I still felt a twinge of jealousy — not over him or her, but jealousy over the idea that I’ll probably never have a boyfriend who posts the hysterical things I write for him. It’s obviously just a me issue. I just need to try to practice being funny again.

And not for a random dude on the Internet. For me.

I need to tickle my own funny bone.

The Like Gap

Here are some notes I took while I was listening to a podcast. The hosts talked about feeling unlikable, and it inspired me to process some of my own feelings.

Most people like you more than you think they do, unless you’re truly atrociously-behaved. People might not love you, but they don’t actively think negative thoughts about you and/or despise you.

I think people do talk about and judge some of us behind our backs — especially eccentric folks, like me. But that still doesn’t mean they hate your guts.

I think just because they’re talking about you, it doesn’t mean that they hate you.

In today’s world, where there are so many (open and avowed) racists, misogynists, transphobes, etc. — that there are so many people out there who are worse than your average, awkward-but-kindhearted twenty-something. So please don’t feel like you’re a despicable person if your biggest crime is being only a little bit socially awkward.

In My (Next) Life

One night, I was feeling so upset — and so hopeless — that I asked to be sent back next time as someone different. I wanted to be a different person, in a different body, in a different life.

And then I realized that — given the choice — I just want to come back as me.

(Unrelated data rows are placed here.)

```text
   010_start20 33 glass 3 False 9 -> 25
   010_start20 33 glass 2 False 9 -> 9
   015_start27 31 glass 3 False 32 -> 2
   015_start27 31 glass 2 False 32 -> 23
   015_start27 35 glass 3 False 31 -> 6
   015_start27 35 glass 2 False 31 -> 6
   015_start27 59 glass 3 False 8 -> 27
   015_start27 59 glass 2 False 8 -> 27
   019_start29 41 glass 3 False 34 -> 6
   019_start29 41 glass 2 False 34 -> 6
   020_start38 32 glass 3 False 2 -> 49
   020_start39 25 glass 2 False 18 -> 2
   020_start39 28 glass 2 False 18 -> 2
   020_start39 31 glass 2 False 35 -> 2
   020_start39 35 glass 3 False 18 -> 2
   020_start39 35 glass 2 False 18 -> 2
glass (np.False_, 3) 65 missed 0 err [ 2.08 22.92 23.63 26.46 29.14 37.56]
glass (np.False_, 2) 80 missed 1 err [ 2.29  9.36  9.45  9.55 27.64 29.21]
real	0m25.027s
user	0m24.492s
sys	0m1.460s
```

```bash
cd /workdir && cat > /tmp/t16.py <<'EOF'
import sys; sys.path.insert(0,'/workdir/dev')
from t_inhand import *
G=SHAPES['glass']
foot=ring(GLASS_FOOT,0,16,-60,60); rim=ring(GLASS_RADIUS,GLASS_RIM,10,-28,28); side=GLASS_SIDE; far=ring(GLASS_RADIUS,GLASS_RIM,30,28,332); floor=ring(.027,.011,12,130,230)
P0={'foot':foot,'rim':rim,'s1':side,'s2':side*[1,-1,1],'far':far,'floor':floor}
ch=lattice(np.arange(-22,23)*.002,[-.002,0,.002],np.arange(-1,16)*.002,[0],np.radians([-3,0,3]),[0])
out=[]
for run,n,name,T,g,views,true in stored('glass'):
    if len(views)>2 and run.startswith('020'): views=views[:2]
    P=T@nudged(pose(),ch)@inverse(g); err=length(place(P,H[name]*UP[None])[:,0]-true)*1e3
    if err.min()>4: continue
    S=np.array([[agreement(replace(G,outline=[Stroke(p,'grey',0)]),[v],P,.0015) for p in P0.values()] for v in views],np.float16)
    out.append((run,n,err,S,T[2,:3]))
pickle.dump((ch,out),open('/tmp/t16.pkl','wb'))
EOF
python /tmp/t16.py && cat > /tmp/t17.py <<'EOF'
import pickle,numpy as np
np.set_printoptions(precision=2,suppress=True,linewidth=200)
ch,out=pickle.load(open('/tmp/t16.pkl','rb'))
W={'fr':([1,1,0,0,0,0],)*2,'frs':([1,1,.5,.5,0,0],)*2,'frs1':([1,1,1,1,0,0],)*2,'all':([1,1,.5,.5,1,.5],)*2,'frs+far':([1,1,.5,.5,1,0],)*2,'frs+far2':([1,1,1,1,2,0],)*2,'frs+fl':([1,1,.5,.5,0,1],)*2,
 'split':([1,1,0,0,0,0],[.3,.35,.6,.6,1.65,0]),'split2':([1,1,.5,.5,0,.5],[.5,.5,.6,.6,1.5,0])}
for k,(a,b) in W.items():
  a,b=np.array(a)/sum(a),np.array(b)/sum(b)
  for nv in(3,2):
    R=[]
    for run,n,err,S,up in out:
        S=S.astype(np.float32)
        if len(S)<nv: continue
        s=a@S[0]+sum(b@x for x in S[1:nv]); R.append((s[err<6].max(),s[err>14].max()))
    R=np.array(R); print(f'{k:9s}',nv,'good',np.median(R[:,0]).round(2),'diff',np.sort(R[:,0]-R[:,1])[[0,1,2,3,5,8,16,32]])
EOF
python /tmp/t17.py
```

The same person, the same body, the same life — but with more resources and a bigger safety net.

I’m happy with me, but I’m not happy with the world we live in.

I just want another chance to live my life in the exact same body — because it’s what I know. Because it’s what I’m used to. Because it’s a body I genuinely like. But I want to get a chance to live somewhere else — in a more comfortable place.

If that comfortable place is out there, I want to find it.